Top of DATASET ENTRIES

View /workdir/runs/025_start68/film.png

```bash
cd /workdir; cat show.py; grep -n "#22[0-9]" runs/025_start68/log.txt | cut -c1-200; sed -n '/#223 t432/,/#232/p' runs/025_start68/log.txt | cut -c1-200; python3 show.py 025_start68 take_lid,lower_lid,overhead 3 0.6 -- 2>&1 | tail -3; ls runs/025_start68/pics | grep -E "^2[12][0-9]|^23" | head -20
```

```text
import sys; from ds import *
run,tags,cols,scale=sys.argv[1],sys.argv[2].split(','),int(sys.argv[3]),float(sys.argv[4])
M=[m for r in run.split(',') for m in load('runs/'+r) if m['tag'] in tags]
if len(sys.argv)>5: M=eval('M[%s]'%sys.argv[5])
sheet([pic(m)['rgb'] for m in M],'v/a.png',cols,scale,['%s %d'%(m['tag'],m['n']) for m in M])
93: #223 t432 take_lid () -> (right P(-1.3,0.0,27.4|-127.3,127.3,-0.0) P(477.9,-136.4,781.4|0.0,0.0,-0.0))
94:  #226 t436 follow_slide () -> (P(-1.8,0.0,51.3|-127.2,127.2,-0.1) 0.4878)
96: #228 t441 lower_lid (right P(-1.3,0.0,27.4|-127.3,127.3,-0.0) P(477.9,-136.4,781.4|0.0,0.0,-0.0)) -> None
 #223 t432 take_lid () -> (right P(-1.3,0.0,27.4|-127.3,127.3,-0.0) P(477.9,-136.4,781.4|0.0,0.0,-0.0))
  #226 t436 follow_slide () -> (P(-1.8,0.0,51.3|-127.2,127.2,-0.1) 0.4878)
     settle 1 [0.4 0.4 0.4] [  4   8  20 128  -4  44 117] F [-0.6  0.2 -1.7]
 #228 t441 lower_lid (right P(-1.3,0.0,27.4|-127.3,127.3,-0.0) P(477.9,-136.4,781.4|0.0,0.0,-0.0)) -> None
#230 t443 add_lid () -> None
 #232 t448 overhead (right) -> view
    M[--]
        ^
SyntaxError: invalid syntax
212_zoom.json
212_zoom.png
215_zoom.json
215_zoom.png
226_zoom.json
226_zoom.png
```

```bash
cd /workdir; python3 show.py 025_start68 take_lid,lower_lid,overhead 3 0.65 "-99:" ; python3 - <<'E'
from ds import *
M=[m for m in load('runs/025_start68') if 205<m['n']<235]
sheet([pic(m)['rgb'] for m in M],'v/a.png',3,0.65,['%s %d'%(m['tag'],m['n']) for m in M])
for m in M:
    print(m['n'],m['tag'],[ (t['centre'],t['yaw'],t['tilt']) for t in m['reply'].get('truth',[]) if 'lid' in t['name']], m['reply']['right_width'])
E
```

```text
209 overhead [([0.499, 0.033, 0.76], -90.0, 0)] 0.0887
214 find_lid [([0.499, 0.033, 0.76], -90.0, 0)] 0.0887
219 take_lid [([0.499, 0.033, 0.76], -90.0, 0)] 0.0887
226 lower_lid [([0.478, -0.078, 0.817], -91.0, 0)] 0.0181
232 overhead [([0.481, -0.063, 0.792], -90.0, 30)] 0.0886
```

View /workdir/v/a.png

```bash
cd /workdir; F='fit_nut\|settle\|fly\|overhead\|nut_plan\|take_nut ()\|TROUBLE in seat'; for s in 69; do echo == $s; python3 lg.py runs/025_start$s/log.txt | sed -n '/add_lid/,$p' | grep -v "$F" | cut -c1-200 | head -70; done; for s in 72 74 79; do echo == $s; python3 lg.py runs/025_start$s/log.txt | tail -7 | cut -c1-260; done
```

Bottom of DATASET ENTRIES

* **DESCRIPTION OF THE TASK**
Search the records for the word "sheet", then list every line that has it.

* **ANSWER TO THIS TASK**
sheet([pic(m)['rgb'] for m in M],'v/a.png',cols,scale,['%s %d'%(m['tag'],m['n']) for m in M])
sheet([pic(m)['rgb'] for m in M],'v/a.png',3,0.65,['%s %d'%(m['tag'],m['n']) for m in M])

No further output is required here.